Uganda zählt zu den 32 afrikanischen Ländern, in denen homosexuelle Handlungen gesetzlich verboten sind. Dennoch sei es wichtig, die Entwicklung in Uganda „in ihrer Komplexität zu betrachten“, betonte Möhring: Der gezielte Export des fundamentalistisch evangelikalen Christentums nach Afrika und der Kolonialismus sind Faktoren, die in vielen afrikanischen Ländern Queerfeindlichkeit begünstigt haben.

Präsident will das Gesetz überarbeiten

Präsident Yoweri Museveni kündigte am Abend des 20. April an, das Gesetz erst nach einer Überarbeitung zu unterzeichnen. Grund dafür seien Bedenken, dass das Gesetz rechtlich angreifbar sein könnte. Unklar blieb, welche Passagen überarbeitet werden sollen und ob sich die Veränderungen positiv auf LGBTIQ*-Menschen auswirken werden. Ebenso ist noch nicht bekannt, wann das Gesetz in Kraft treten soll.

Offener Brief fordert Hilfe für LGBTIQ* in Uganda

Am 2. Mai verabschiedete das ugandische Parlament ein leicht überarbeitetes Anti-Homosexualitätsgesetz. An dem hohen Strafmaß, mit dem homosexuelle Handlungen geahndet werden, hat sich nichts verändert. Der Gesetzesentwurf stellte lediglich klar, dass die Selbstbezeichnung als homosexuell noch keine Straftat sei, sehr wohl aber die „Beteiligungen an homosexuellen Handlungen“.

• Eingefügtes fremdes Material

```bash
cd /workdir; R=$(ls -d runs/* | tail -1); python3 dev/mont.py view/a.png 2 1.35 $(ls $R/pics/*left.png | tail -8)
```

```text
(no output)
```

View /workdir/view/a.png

In Reaktion darauf veröffentlichten am Freitag, den 12. Mai, rund achtzig namhafte Persönlichkeiten und Institutionen aus Deutschland einen Offenen Brief. Die Bundesregierung wird dazu aufgefordert, alles Erdenkliche zu tun, um das Gesetz zu stoppen, die queere Community in Uganda finanziell zu unterstützen sowie humanitäre Visa bereitzustellen.